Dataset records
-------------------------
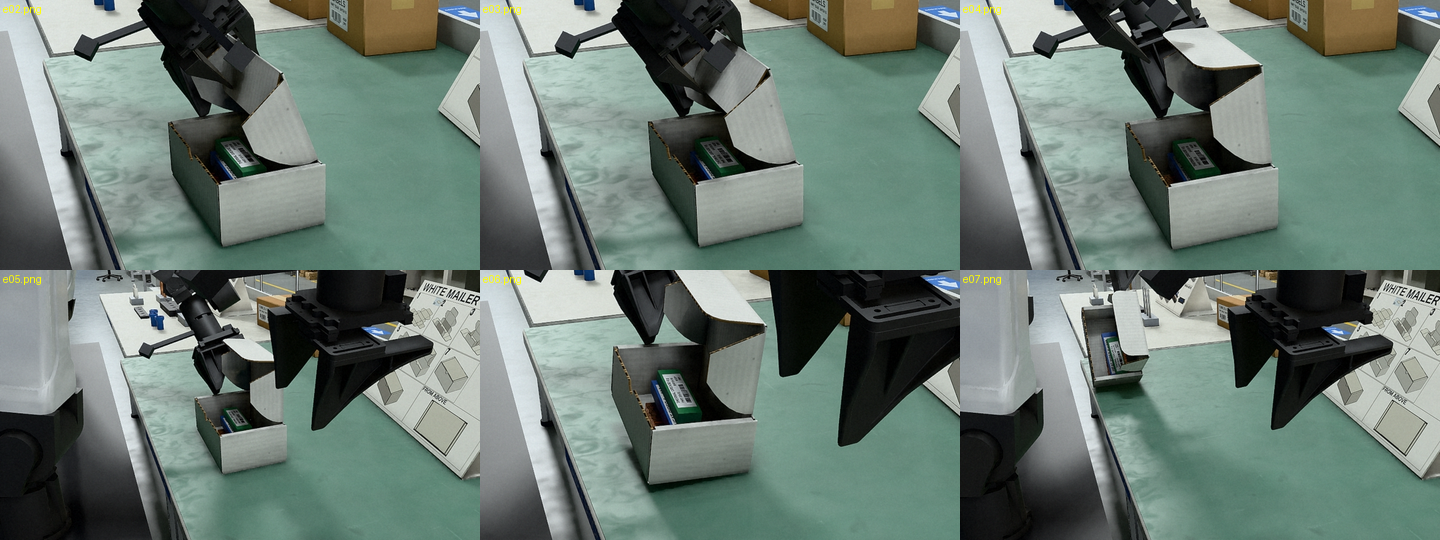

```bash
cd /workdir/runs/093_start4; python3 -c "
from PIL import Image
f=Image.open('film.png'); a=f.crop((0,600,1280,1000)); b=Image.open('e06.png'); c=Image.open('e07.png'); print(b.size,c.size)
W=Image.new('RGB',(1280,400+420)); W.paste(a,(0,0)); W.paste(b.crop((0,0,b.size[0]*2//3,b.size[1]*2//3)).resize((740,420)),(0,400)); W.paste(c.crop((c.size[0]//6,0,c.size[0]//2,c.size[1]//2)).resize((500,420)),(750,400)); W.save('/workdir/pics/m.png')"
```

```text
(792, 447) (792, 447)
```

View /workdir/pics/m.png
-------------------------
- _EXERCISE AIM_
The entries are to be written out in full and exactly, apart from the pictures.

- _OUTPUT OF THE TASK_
```bash
cd /workdir/runs/093_start4; python3 -c "
from PIL import Image
f=Image.open('film.png'); a=f.crop((0,600,1280,1000)); b=Image.open('e06.png'); c=Image.open('e07.png'); print(b.size,c.size)
W=Image.new('RGB',(1280,400+420)); W.paste(a,(0,0)); W.paste(b.crop((0,0,b.size[0]*2//3,b.size[1]*2//3)).resize((740,420)),(0,400)); W.paste(c.crop((c.size[0]//6,0,c.size[0]//2,c.size[1]//2)).resize((500,420)),(750,400)); W.save('/workdir/pics/m.png')"
```

```text
(792, 447) (792, 447)
```

View /workdir/pics/m.png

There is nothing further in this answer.